19 ; never feel alone

107 10 1
                                    

⚠️ Sensitive content, crash, accident⚠️

.

Sapuan warna biru di angkasa mulai meredup dan kini digantikan oleh gurat jingga yang memberikan keindahan pandang bagi mereka si penikmat senja. Seperti Delvin, contohnya.

Selepas ia berpisah dengan Taka beberapa saat lalu kini ia mengendarai mobilnya untuk segera pulang, perasaan menggebu menyelimuti seolah ingin segera memaparkan fakta baru yang berhasil ia terima.

Namun sepertinya semua angannya harus pupus perlahan sebab jalan yang ia lalui kini mulai padat bahkan di depan sana bisa terlihat kemacetan sudah terjadi, maka dari itu hanya decakan sebal yang terdengar dari bibir Delvin sepanjang waktu ia menikmati kemacetan itu.

Sebab bosan Delvin memilih menyalakan musik sebagai teman menghabiskan waktu menikmati macet di tengah cantiknya senja.

Hingga tak lama kemudian lagu yang tengah diputar berhenti, tergantikan oleh dering telepon. Saat ia mengecek handphonenya, ternyata telepon itu berasal dari ayah.

"Halo, Yah... Gimana?"

"Kakak lagi dimana?" Bahtiar bertanya, Delvin pikir ayahnya tengah berada di luar seperti dirinya sebab ia bisa mendengar suara klakson dari seberang sana.

"Kejebak macet ini, Yah, ada perlu atau gimana?"

"Ya sudah tidak apa, ayah cuma tanya. Ayah kira kamu udah sampe rumah."

"Belum, tadi kebetulan ketemu temen lama diajak ngobrol dulu jadi kena macet ini."

Delvin mendengar sang ayah terkekeh mendengar penuturannya.

"Maviel ada chat kamu, kak?"

Delvin sedikit mengernyit, heran, "Nggak ada, chat kenapa emang, Yah?"

"Ah engga, nanti aja di rumah diomongin. Kalo gitu kamu hati-hati, kak. Ayah matiin ya telponnya."

Setelahnya hening, telepon itu betul Bahtiar sudahi tanpa berminat menunggu persetujuan maupun jawaban Delvin.

Lantas yang membuat Delvin sedikit heran adalah pertanyaan ayah tentang chat Maviel. Memang ada apa dengan bocah itu? Delvin hanya bisa menebak-nebak dan berakhir tak acuh, nanti juga ia akan tahu jawabannya.

Semburat jingga perlahan memudar dan gemerlap bintang mulai terpancar sebab langit yang sepenuhnya sudah berubah menjadi gelap hingga sinarnya kini yang menjadi hal paling mencolok selain bulan sabit di atas sana.

Ting!

Bunyi notifikasi dari ponsel itu Delvin abaikan sebab ia tengah terfokus pada jalanan yang perlahan mulai lengang.

Ting!

Ting!

Delvin masih abai dengan getaran notifikasi itu, kini ia hanya fokus pada kemudi sebab jalan tak lagi macet, pikirnya nanti di rumah ia akan membalas pesan masuk yang belum sempat ia buka isinya tersebut.
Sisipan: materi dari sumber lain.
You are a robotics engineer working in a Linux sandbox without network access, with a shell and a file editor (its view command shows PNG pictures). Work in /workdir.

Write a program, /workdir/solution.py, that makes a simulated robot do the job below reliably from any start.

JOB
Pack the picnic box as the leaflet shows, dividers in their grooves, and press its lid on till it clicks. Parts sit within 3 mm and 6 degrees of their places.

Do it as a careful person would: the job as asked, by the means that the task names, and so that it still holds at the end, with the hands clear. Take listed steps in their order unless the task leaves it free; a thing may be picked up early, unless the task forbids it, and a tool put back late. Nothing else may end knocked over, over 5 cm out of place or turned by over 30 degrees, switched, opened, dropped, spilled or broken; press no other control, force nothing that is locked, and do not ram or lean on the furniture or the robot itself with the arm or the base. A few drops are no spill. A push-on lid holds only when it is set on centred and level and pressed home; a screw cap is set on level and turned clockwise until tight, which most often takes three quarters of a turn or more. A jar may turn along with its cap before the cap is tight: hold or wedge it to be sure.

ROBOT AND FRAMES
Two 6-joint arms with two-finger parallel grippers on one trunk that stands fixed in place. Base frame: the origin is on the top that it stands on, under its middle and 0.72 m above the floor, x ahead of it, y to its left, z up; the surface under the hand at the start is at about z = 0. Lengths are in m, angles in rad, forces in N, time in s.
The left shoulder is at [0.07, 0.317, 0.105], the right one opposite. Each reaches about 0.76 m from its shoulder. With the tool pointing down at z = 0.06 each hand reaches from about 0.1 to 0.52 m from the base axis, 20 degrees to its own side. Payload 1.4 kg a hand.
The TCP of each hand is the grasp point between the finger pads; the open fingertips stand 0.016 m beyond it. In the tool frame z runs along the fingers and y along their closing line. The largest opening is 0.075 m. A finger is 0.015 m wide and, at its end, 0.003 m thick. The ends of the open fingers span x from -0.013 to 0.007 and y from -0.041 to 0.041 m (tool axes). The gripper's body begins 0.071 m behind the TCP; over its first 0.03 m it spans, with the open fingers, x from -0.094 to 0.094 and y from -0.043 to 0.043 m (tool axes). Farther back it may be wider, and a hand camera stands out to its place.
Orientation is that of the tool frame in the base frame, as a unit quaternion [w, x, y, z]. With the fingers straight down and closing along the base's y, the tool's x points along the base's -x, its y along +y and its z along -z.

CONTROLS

Memerlukan waktu sekitar 20 menit bagi Delvin hingga dimana kini baru saja ia mematikan mesin mobil, tak memilih langsung beranjak, Delvin berniat untuk meraih ponselnya, sebelum niat tersebut bertepatan dengan getaran bunyi yang berasal dari benda pipih itu saat ia sudah menggenggamnya.

Itu telfon dari Taka.

"Hal-"

"Lu dimana?" Taka memotong sapaan Delvin dengan cepat.

"Baru banget sampe rumah, kenapa?" Delvin bersiap keluar mobil, ia sudah membuka pintu.

"Ke sini cepet, abis ini gua shareloc."